Sure, Ribot played some recognizable pop standards, blues, spirituals and jazz tunes. And sure, he played his acoustic and electric guitars with some recognizable virtuosity approximating conventional technique.

But for the most part, this was an exercise in deconstructing form and content, rearranging the elements, and reconstructing them into a new kind of music that required a new way of listening.

Imagine the musical equivalent of Cubism, perhaps, where perspective is fractured and representational forms are portrayed simultaneously from different points of view. Ribot’s unique approach to his instrument achieved similar effects. He might begin a selection with a recognizable melody, but then that melody would disappear and a different one would take its place. This wasn’t the same as conventional jazz improvisation; rather, Ribot found a kind of anti-melody to echo the original melody.

Perhaps he was playing only notes that weren’t in the original; perhaps he was playing in the spaces between the notes.

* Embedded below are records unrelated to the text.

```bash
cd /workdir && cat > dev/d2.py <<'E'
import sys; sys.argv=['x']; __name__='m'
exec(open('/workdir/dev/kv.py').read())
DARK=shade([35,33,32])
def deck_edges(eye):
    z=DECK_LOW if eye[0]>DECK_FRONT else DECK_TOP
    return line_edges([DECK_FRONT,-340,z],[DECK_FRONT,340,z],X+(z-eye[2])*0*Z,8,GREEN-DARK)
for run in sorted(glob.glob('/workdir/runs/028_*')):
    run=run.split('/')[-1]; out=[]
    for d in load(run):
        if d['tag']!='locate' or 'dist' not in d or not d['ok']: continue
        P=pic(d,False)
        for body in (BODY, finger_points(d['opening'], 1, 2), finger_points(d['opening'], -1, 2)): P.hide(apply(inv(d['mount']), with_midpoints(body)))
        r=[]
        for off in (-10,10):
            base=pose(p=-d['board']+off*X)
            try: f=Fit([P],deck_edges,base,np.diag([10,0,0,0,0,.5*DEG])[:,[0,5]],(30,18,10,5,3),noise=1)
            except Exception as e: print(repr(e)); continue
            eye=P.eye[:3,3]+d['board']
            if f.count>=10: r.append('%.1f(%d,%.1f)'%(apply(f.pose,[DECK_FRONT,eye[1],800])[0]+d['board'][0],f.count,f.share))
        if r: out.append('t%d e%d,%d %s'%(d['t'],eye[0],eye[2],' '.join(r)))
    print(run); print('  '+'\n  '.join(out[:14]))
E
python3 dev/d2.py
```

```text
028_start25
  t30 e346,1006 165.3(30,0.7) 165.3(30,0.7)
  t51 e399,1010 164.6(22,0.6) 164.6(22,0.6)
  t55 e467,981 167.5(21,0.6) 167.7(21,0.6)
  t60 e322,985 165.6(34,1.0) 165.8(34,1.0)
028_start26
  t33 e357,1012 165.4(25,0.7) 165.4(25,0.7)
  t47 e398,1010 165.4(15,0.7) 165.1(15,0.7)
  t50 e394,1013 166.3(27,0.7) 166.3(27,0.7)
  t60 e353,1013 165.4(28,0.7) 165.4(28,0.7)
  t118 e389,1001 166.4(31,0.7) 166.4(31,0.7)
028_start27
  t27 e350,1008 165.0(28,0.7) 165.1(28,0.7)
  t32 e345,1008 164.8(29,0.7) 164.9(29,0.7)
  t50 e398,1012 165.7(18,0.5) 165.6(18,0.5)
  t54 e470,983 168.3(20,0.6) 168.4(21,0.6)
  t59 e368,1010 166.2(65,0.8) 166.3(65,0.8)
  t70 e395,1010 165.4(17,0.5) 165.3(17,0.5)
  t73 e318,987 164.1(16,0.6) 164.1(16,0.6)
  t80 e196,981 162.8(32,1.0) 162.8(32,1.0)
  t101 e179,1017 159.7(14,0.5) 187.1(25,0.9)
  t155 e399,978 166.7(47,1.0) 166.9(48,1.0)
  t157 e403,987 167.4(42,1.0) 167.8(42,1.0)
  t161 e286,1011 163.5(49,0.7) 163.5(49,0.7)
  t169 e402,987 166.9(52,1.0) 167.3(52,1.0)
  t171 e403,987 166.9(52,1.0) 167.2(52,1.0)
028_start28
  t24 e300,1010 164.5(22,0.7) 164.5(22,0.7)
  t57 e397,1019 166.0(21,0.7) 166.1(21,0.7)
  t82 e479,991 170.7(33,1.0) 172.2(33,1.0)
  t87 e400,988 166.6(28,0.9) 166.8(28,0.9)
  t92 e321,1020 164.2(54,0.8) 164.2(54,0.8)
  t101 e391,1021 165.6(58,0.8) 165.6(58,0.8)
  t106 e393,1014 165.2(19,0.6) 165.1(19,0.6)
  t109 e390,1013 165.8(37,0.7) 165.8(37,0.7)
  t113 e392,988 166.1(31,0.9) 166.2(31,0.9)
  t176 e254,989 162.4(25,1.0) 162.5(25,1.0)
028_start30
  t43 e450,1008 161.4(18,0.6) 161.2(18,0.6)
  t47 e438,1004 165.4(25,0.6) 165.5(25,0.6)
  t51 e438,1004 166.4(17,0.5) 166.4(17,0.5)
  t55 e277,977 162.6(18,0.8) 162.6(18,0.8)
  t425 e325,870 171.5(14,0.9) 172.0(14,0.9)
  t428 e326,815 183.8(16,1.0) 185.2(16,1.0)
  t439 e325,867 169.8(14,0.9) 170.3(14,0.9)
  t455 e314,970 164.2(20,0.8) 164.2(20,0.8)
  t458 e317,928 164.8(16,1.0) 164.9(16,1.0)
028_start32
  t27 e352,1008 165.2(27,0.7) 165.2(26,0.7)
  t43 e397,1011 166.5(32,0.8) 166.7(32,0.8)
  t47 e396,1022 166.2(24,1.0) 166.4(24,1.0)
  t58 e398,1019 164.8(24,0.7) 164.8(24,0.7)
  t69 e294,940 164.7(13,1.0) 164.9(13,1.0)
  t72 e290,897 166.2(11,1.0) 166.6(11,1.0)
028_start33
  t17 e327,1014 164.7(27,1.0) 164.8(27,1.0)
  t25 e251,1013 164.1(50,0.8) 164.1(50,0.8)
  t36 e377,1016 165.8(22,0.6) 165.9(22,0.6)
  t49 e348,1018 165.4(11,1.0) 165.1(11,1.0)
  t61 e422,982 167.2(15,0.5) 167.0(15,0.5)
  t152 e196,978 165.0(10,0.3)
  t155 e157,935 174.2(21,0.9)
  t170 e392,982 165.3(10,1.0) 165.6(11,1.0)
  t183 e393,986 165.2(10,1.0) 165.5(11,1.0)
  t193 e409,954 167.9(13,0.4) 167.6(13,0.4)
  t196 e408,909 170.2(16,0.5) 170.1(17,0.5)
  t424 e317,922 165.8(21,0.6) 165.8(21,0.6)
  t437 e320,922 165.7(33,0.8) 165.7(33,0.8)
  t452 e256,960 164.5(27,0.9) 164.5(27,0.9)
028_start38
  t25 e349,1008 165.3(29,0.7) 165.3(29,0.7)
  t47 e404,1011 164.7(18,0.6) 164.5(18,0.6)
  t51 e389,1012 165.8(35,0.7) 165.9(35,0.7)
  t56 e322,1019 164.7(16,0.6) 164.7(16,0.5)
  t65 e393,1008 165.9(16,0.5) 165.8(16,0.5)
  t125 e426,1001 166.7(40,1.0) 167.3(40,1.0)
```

In any case, he brought to bear an intensity to his performance -- seated in a chair and hunched over his instrument so far that his head practically touched the strings -- such that even if at times it was difficult to follow his lead, you knew that he was playing a melody that only he could hear.

Conventional guitar techniques were only the foundation for Ribot’s guitar art. Things hung from his instrument, like loops of old guitar strings, and he “played” these with as much control and finesse as he eked out sounds from his strings, by plucking, snapping or rubbing them. A plastic pen became a movable bridge, stuck underneath the strings, lending a harplike sound to the guitar when he played above and below this temporary bridge and the permanent one attached to his guitar.

Ribot was an eccentric, mad genius, with pages of scribbled text strewn around him, presumably with names of songs and reminders of which toys and novelty items to use: a battery-operated toy propeller which brushed the strings, balloons that popped like gunshots, a violin bow, and perhaps his favorite device, a pedal which gently phased his instrument on and off, thus extending the dynamic range from the absolute limits of aural perception at either end. Occasionally he’d moisten a finger and rub it against the wood of his instrument for yet another in his impressive catalog of new sounds on guitar.

Some tunes were familiar – a version of “Solitude” given a noirish treatment one might expect to hear in a David Lynch film, the spiritual “Let My People Go” laced with furious intervals of noise, a very lyrical, tender “I’m in the Mood for Love” and even a snippet of a Bach theme buried inside another anonymous melody.

Most tunes weren’t familiar, and other than a few John Zorn pieces, Ribot didn’t stop to announce their titles. In fact he said almost nothing the whole night beyond hello and an occasional thank-you. To talk would have broken the mood, as his program really functioned not as much as individual songs played in a row but more like a symphony, with themes and movements that circled back and expanded upon each other.

You could not have imagined a less commercial, less conventionally satisfying evening of nightclub music. But you also could not have envisioned 90 minutes of innovation, creativity, soul, sweat and tears to match, as Ribot pulled himself and the spellbound audience – at times you could hear ice melting in patrons’ drinking glasses – through this searing set of experimental sounds.

It was the sort of concert that one never would have expected to hear outside of only the most cutting-edge listening spaces in New York or one of Europe’s cultural capitals. For one night at least, Great Barrington was Tribeca and Club Helsinki was the Knitting Factory.